BSP seeks to change single borrower limit rules – Manila Bulletin


The Bangko Sentral ng Pilipinas (BSP) is proposing changes to the rules governing the Single Borrower Limit (SBL) in terms of minimum capital and credit exposure.

Bangko Sentral in the Philippines

The BSP wishes to modify SBL and the definition of capital “for the purpose of determining compliance with various prudential limits and requirements”.

In the draft circular, SBL’s credit exposure limits will have new definitions of net worth that refer to the minimum capital required. The changes relate to the transfer of credit risk, guarantees and credit derivatives.

The BSP said the capital in the SBL rules will be the same as the undepreciated capital and surplus, combined capital accounts and net worth. The new definition includes paid-up capital intact, paid-up surplus, retained earnings and undivided profits when determining the minimum capital requirement.

The BSP wishes to add to the capital deposits for the subscription of shares in the form of equity, and other capital instruments that are released, with a maturity of at least five years, redeemable and can be converted into ordinary shares or written off.

The draft circular, on the other hand, will deduct from treasury stock, the unrecognized provision for probable losses, the outstanding unsecured credit and the DOSRI (directors, officers, shareholders and their related interests).

The BSP is currently applying a higher SBL of 30% until the end of December of this year, as part of the credit-related regulatory relief measures for all financial institutions supervised by the BSP (BSFI) affected by the health crisis of the COVID-19.

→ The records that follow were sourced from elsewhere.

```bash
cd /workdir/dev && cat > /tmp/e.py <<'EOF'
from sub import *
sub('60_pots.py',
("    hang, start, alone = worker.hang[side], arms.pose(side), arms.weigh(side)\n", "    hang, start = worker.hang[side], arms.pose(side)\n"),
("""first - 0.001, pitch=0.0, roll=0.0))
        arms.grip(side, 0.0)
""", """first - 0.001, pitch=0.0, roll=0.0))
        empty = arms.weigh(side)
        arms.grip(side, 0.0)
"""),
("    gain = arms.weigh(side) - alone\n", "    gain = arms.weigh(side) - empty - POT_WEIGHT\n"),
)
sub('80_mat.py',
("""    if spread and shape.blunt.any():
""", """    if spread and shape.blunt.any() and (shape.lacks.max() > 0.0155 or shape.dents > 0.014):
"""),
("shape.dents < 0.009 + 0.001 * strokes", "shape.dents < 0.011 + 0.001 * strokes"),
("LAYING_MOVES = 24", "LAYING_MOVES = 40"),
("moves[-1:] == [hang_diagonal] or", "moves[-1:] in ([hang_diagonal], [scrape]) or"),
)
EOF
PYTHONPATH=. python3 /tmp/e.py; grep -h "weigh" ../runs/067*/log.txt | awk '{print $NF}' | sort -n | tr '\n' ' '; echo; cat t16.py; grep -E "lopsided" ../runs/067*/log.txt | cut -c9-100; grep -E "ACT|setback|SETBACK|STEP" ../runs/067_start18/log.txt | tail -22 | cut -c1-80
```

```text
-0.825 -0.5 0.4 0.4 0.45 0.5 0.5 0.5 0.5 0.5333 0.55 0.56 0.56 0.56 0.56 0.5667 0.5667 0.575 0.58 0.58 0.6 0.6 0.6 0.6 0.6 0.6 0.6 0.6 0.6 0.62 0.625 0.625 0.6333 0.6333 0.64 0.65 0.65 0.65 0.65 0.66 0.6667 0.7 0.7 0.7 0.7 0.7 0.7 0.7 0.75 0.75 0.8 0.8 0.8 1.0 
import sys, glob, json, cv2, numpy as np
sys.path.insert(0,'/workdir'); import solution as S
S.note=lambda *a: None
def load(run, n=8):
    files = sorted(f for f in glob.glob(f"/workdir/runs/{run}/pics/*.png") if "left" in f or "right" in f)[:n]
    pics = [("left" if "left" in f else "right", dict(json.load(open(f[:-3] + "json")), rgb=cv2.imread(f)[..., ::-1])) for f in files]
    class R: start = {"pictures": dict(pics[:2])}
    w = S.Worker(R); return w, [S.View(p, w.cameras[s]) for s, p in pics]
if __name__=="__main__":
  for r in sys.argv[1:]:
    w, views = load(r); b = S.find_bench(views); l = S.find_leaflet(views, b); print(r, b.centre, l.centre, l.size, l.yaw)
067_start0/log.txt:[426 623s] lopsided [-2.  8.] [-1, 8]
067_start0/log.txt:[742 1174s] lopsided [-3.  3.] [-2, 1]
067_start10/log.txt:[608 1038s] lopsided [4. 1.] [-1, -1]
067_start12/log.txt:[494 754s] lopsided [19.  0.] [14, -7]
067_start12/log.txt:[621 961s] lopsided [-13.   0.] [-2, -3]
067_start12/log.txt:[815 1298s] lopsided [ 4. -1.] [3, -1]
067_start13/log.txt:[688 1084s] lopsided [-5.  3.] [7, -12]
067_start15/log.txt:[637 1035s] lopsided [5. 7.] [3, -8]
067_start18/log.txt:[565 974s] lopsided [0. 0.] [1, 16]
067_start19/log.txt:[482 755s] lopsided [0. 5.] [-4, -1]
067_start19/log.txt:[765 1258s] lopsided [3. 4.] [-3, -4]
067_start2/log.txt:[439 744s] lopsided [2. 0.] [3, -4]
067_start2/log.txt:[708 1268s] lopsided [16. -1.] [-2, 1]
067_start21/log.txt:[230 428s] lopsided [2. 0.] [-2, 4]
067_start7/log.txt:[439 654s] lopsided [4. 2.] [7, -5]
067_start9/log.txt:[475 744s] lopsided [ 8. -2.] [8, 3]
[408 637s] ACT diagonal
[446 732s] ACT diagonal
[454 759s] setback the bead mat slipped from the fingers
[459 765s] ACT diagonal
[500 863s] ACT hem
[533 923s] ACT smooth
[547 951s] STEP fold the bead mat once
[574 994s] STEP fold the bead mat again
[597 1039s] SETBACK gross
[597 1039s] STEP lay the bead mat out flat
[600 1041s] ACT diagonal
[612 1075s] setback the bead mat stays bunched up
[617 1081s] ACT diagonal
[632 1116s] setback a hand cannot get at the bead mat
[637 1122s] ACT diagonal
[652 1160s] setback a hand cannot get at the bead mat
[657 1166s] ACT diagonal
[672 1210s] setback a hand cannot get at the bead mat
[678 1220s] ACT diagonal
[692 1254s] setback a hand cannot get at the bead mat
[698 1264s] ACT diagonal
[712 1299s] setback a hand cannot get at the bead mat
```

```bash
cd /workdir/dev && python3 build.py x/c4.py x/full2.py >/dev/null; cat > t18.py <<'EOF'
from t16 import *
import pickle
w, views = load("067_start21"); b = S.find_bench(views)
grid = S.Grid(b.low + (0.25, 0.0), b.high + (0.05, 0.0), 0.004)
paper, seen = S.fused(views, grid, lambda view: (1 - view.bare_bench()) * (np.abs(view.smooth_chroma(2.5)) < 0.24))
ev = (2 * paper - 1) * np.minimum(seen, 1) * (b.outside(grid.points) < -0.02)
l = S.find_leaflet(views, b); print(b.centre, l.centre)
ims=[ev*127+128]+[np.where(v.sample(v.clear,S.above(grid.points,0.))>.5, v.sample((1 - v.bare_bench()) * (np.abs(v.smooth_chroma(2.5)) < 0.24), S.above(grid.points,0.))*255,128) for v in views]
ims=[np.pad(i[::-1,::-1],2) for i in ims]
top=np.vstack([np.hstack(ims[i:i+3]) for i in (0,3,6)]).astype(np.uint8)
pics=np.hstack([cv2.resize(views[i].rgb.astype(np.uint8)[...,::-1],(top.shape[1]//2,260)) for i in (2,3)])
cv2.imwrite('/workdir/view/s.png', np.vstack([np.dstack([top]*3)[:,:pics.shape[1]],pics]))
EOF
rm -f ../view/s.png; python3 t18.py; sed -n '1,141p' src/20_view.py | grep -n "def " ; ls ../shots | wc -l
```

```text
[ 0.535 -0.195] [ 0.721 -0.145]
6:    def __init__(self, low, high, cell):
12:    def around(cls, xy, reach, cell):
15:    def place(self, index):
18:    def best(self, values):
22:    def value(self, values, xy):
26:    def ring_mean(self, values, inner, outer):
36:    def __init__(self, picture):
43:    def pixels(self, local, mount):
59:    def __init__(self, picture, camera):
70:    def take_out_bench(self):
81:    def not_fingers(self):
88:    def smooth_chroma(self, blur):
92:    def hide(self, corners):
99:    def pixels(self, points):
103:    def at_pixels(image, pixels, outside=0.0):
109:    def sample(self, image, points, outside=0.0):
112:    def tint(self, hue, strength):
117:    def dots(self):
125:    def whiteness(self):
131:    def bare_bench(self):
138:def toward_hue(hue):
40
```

Before the pandemic, the SBL represented 25% of the intact capital of a bank. From time to time, the BSP increases the SBL cap or grants separate SBLs but as a rule, banks and non-banks must spread their risk.

The draft circular modifying the definition of capital for SBL is currently being circulated among the BSFIs for comments and reactions until November 12.

BSP Governor Benjamin E. Diokno said last month he could extend the upper SBL beyond the end of 2021.

The BSP of March 31 of last year, with the COVID-19 pandemic in its early months, increased the SBL from 25% to 30% as a further operational relief measure. So far, the upper SBL has been extended for the third time.